I have a problem that arose as part of a NEAT (Neuro Evolution Through Augmenting Topologies) implementation that I am writing. I am wanting it to produce topologies or graphs that describe neural networks, similar to the one below.
1 are inputs, and
4 is the output node, the rest of the nodes are hidden nodes. Each of these nodes can have some activation function defined for them (not necessary that all the hidden nodes have the same activation function)

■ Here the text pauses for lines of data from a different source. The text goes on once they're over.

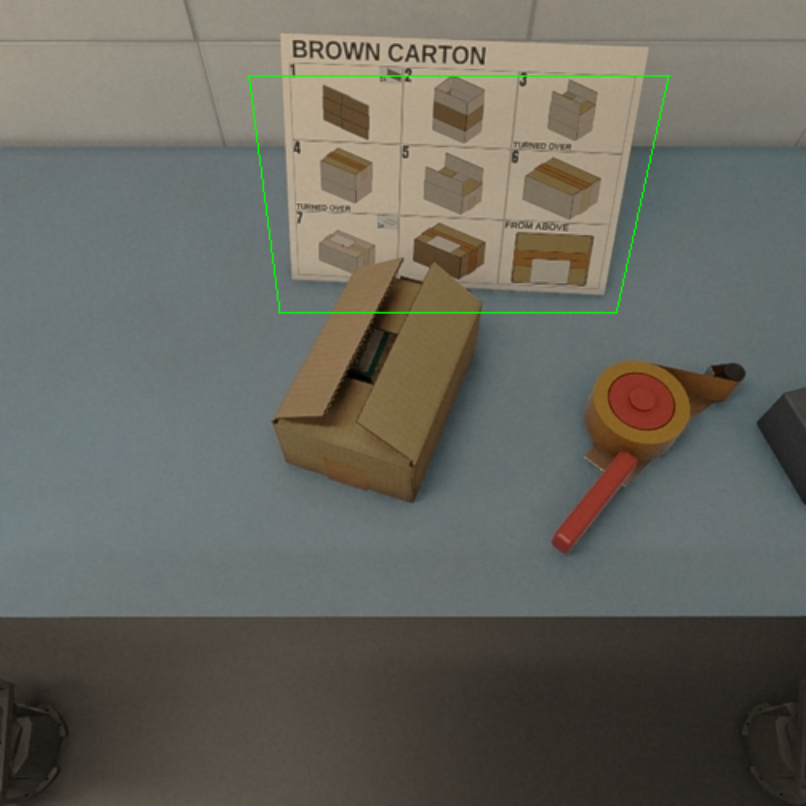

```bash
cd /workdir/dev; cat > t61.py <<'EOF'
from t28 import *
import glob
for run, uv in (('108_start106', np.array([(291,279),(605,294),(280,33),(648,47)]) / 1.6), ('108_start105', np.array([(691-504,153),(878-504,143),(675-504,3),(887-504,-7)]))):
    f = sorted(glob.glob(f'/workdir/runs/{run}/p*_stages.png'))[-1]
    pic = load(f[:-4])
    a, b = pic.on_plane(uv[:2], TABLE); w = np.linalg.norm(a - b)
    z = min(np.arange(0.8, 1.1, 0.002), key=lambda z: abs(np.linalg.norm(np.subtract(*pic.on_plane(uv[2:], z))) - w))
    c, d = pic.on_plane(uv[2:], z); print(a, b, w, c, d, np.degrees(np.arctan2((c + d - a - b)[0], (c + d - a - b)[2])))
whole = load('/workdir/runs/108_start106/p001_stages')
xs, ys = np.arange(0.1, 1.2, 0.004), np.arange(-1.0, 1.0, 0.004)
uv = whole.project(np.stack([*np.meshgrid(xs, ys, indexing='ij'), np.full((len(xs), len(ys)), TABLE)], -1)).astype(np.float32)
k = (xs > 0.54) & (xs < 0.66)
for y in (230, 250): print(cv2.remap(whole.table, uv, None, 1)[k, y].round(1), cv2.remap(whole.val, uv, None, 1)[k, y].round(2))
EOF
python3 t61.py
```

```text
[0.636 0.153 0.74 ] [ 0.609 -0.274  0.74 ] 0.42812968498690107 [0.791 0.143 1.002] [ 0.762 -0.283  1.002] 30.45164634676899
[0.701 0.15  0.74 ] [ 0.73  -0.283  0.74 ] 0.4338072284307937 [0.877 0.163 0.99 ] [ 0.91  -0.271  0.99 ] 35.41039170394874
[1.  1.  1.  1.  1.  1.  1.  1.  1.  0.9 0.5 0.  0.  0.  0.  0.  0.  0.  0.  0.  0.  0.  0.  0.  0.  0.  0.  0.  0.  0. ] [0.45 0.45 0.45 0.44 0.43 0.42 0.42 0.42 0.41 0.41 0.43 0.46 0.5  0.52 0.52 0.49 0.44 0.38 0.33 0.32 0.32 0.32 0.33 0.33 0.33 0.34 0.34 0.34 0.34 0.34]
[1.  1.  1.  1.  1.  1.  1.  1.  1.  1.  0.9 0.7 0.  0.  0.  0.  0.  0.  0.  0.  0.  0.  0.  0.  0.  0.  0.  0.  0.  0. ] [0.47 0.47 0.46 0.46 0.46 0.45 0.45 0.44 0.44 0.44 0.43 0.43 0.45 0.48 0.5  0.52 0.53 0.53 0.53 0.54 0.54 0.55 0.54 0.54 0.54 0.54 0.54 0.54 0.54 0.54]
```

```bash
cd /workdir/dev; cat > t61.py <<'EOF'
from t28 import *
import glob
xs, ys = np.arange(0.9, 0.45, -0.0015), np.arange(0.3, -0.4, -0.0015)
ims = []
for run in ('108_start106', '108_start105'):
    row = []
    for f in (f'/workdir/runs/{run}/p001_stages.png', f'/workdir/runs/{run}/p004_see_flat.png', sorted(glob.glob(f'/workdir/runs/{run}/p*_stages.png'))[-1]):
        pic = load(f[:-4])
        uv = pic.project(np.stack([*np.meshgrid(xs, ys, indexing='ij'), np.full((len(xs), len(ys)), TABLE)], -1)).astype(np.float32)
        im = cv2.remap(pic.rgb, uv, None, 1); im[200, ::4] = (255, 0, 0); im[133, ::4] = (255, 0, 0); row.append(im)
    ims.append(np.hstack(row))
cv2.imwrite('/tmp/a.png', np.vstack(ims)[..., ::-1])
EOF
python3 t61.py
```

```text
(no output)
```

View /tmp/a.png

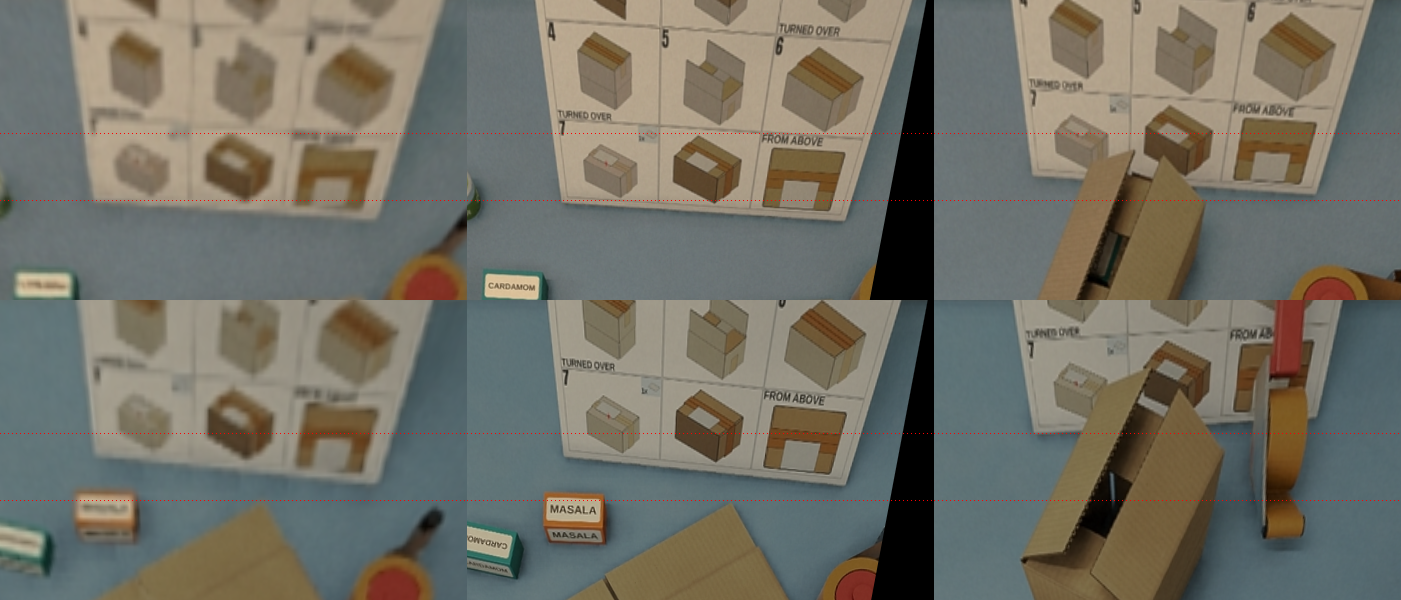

Now, I want to perform the forward pass of this neural network with some data, and, based on how well it performed in that task, I assign it with a fitness value, which is used as part of the NEAT evolutionary algorithm to move towards better architectures and weights.
So, as part of the evolution process, I can have connections that can cause internal loops in the hidden layers and there is the possibility that a skip connection is made. Because of this, I feel the regular matrix-based forward pass (of fully connected MLPs) will not work in order to perform the forward pass of these evolved neural networks, and hence I want to know if an algorithm exists that can solve this problem.
In short, I want this neural network to just take the inputs and provide me outputs - no training involved at all, so I'm not interested in the back-propagation part now.
The only way to solve this that I see is to use something on the lines of a job queue (the queue will consist of the nodes that needs processing in order). I feel this is extremely inefficient and I cannot allocate this simulation method a proper stop condition. Or, even when to take output from the neural network graph and consider it.
Can anybody at least point me in the right direction?